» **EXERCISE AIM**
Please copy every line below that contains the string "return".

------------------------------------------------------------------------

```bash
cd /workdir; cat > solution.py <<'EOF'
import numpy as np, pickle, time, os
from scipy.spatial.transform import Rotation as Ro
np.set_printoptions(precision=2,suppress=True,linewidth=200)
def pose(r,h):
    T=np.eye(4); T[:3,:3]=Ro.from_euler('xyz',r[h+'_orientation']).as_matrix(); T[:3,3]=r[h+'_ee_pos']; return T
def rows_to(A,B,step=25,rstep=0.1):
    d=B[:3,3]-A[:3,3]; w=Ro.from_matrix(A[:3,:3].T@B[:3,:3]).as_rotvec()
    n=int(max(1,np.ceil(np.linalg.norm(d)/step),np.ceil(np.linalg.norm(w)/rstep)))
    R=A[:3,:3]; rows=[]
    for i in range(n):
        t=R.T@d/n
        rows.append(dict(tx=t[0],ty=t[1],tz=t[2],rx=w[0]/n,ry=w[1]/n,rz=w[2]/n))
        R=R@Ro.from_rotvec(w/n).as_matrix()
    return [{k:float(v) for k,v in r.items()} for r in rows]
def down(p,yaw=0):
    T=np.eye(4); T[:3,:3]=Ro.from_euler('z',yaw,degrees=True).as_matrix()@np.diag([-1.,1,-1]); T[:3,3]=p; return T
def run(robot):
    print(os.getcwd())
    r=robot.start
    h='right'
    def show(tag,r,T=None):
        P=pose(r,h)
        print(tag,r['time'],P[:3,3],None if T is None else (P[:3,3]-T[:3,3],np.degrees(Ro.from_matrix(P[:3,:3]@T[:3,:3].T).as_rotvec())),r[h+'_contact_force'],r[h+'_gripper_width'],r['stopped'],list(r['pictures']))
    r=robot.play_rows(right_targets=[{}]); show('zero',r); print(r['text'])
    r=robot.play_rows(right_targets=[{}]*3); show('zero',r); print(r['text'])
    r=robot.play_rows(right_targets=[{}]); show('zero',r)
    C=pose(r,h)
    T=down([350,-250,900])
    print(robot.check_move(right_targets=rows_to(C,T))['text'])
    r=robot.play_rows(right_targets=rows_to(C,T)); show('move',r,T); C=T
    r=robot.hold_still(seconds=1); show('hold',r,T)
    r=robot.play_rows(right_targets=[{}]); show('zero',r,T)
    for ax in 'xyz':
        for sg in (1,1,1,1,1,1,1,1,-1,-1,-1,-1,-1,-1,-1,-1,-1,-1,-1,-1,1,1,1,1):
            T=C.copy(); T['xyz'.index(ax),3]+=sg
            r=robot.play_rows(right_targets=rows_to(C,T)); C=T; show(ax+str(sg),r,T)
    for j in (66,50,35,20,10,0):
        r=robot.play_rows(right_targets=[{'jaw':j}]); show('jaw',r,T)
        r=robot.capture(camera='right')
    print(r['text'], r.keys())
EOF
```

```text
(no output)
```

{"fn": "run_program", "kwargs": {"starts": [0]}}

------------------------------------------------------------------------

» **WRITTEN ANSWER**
    T=np.eye(4); T[:3,:3]=Ro.from_euler('xyz',r[h+'_orientation']).as_matrix(); T[:3,3]=r[h+'_ee_pos']; return T
    return [{k:float(v) for k,v in r.items()} for r in rows]
    T=np.eye(4); T[:3,:3]=Ro.from_euler('z',yaw,degrees=True).as_matrix()@np.diag([-1.,1,-1]); T[:3,3]=p; return T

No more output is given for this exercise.